Federal Reserve Chairman Ben S. Bernanke has a choice: Sacrifice stimulus by trimming bond purchases or risk market distortion by further expanding the Fed’s $3.5 trillion balance sheet. Last week’s payrolls report gives him cover to cut.
That doesn’t make Bernanke’s decision any easier: Economic growth and inflation remain short of the Fed’s expectations, which might argue for keeping up bond purchases at an $85 billion-a-month clip. On the other hand, dialing back quantitative easing, or QE, would signal to investors that they don’t need to reach for yield by piling into risky securities.
“There is nothing on the economy side to have precipitated such a seismic shift in their approach to QE,” said Stephen Stanley, chief economist at Pierpont Securities LLC in Stamford, Connecticut, and a former researcher at the Richmond Fed.
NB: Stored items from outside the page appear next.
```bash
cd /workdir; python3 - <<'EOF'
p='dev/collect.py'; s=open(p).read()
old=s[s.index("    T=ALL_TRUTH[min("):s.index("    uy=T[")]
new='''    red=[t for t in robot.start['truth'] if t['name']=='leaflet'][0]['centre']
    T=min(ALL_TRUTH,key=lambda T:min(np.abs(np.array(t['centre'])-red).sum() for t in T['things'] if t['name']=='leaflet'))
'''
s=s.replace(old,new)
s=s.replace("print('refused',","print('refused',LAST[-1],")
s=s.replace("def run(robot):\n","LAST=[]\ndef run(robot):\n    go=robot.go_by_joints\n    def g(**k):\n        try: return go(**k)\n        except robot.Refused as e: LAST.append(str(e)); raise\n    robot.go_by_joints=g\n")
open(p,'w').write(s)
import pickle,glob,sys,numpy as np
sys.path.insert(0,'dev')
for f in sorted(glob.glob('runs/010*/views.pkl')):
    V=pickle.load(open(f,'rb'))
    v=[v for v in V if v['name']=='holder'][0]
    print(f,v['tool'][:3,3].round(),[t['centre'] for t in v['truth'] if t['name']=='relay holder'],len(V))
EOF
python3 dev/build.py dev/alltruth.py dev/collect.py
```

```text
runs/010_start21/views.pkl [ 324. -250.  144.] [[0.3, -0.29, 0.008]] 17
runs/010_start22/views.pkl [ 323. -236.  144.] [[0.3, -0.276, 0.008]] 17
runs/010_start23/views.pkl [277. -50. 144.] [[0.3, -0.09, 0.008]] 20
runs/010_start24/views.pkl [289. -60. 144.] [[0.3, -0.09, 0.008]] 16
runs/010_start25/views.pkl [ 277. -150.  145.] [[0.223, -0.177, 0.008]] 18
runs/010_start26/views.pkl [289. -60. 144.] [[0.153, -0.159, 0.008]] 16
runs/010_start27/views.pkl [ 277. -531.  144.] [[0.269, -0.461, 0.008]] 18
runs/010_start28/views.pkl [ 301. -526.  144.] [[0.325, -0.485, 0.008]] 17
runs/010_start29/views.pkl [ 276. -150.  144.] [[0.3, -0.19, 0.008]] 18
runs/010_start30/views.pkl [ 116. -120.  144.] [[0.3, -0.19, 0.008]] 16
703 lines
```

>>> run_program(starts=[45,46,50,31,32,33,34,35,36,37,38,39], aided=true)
“They are finally starting to grasp what the signal from QE has done to the markets,” Stanley said. “QE was contributing to a market environment where people were taking too much risk. The beginning of tapering in September is a lot more predetermined than the Fed is letting on.”
In a June 19 press conference following two days of meetings by the policy-making Federal Open Market Committee, Bernanke said the central bank may start scaling back its bond-buying program this year and end it in mid-2014 if the economy achieves the Fed’s growth objectives.